Statics/Equilibrium - Find the Tension in the Wire

prosteve037

1. The problem statement, all variables and given/known data
I've already solved the problem, though I didn't understand WHY I took the steps I did; I just want to know why this is the way to solving the problem. Here's the question:

In the figure below, a thin horizontal bar AB of negligible weight and length L = 1.9 m is hinged to a vertical wall at A and supported at B by a thin wire BC that makes an angle θ = 42° with the horizontal. A block of weight W = 140 N can be moved anywhere along the bar; its position is defined by the distance x = 1.06 m from the wall to its center of mass. Find (a) the tension in the wire, and the (b) horizontal and (c) vertical components of the force on the bar from the hinge at A


2. Relevant equations
[itex]\sum{F}_{x}\textit{ = ma}_{x}\textit{ = 0}[/itex]

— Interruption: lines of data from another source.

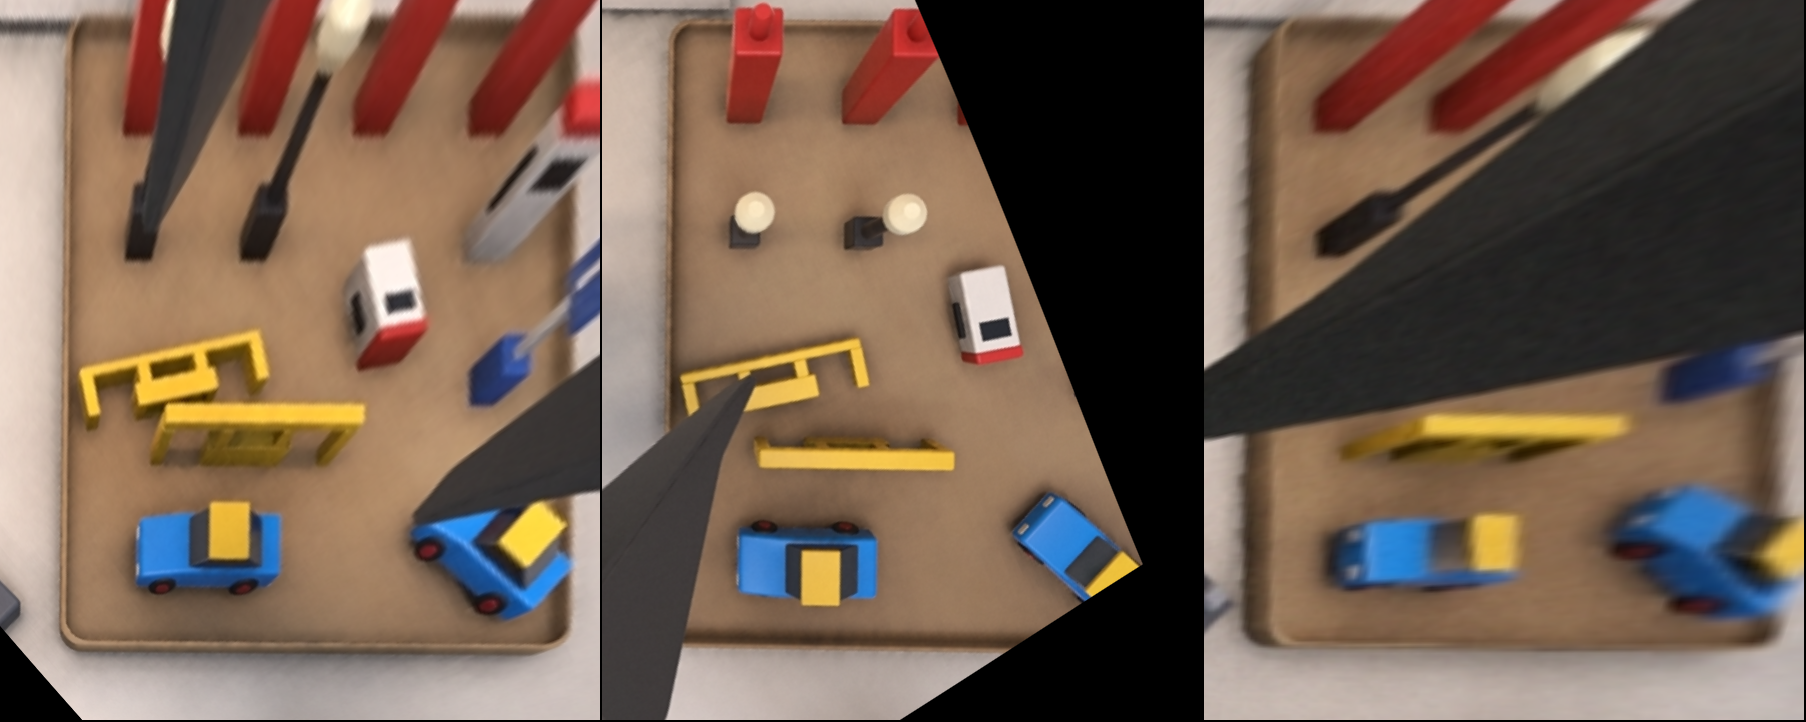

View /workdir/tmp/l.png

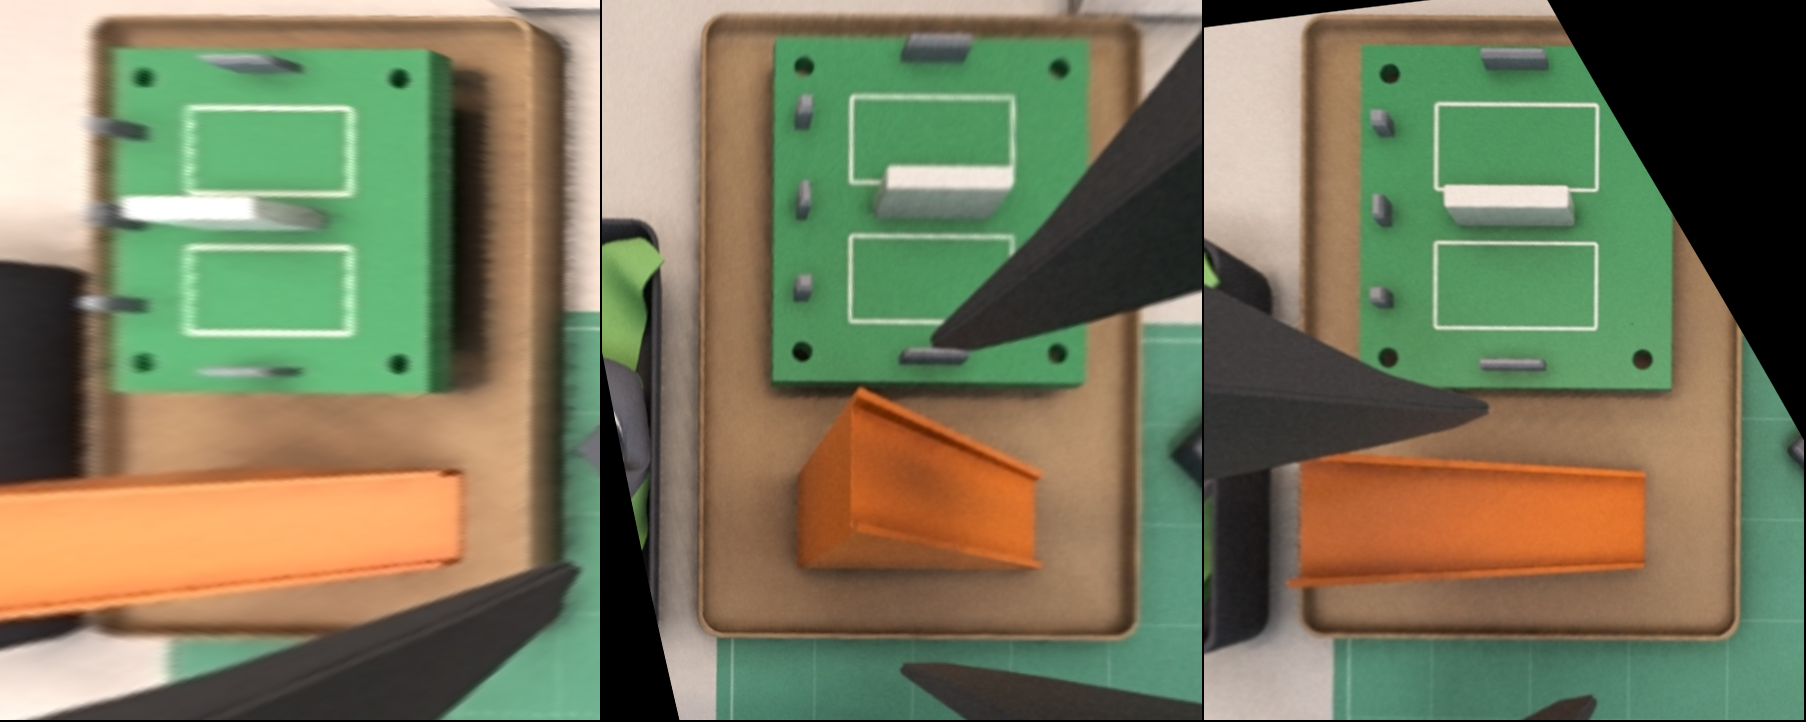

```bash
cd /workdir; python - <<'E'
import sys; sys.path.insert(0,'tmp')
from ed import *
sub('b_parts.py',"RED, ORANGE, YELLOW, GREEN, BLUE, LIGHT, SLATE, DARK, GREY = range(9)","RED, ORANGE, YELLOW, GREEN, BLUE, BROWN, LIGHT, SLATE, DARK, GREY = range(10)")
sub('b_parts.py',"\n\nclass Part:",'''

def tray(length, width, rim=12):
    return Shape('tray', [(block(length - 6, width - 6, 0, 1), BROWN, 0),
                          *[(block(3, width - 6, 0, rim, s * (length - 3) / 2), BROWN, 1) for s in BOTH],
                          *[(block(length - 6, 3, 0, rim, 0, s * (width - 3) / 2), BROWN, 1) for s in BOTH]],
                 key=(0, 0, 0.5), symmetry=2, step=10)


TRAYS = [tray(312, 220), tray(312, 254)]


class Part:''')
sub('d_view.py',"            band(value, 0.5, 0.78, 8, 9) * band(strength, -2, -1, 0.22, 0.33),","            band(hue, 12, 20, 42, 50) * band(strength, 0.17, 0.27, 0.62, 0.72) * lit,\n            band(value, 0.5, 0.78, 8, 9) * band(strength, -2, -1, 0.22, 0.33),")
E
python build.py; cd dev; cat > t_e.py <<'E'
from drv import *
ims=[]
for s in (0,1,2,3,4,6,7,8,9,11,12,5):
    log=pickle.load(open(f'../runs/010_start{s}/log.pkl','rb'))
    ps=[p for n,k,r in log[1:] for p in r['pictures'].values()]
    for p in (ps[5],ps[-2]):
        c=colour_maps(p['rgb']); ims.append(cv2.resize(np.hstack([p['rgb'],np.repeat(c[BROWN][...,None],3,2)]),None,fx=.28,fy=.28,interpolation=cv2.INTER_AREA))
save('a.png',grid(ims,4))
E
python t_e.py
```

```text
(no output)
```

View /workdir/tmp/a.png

[itex]\sum{F}_{y}\textit{ = ma}_{y}\textit{ = 0}[/itex]

[itex]\sum{\tau}\textit{ = 0}[/itex]

3. The attempt at a solution

a.) Tension in the wire, T :

[itex]\sum{\tau}\textit{ = 0 = TsinθL - W}_{block}\textit{x}[/itex]

[itex]\textit{T = }\frac{W_{block}x}{sinθL}[/itex]

[itex]\textit{T = }\frac{(140 N)(1.06 m)}{sin(42°)(1.9 m)}[/itex]

[itex]\textit{T = 116.7265 N}[/itex]


Now b.) and c.) can be found easily using the other force relations.


My question is, why can't you use the force relations instead of the torque relation? I can see that it gives the wrong answer, but WHY does it give the wrong answer if you don't use the torque relation?

Is it because the weight of the bar is neglected? If so, how does that affect what you can or can't use in a problem like this?

Thanks

PhanthomJay

It doesn't give the wrong answer. To solve part b and c, you use the force relationship. When you look at the system, you have 3 unknown external reaction forces..the x and y forces at A, and the force at B directed along the wire..so you need 3 equations to solve the problem. Don't forget the reaction at B.....maybe that's what you forgot when you say you got the wrong answer. The vert force at B plus the vert force at A must equal W. The horiz force at A is balanced by the horiz force at B.

prosteve037

Just realized I forgot to provide the figure :P Here it is:





Ohhh so then I think I set up the force equations wrong. I think I forgot to include the components of the contact force from the wall, thinking that they were just negligible 3rd Law force pairs :P


So then here are my 2 revised force equations for this problem:

[itex]\textit{F}_{y}\textit{ + Tsinθ = W}_{block}[/itex]

[itex]\textit{Tcosθ = F}_{x}[/itex]

Look good?


I keep making the elementary mistake of excluding forces that are acting on the body of interest, thinking that Newton's 3rd Law would cancel them out. That said, should I just always focus on the forces acting ON a body and disregard the 3rd Law? That is, for problems where the system as a whole isn't accelerating?

PhanthomJay

Yes, which direction?yes, which direction? yes I wouldn't disregard it completely, it comes in handy when looking at forces on different bodies For accelerating bodies, the process is the same: look at the forces acting on the body. But Newton's 3rd Law applies to accelerating bodies as well as to non- accelerating bodies.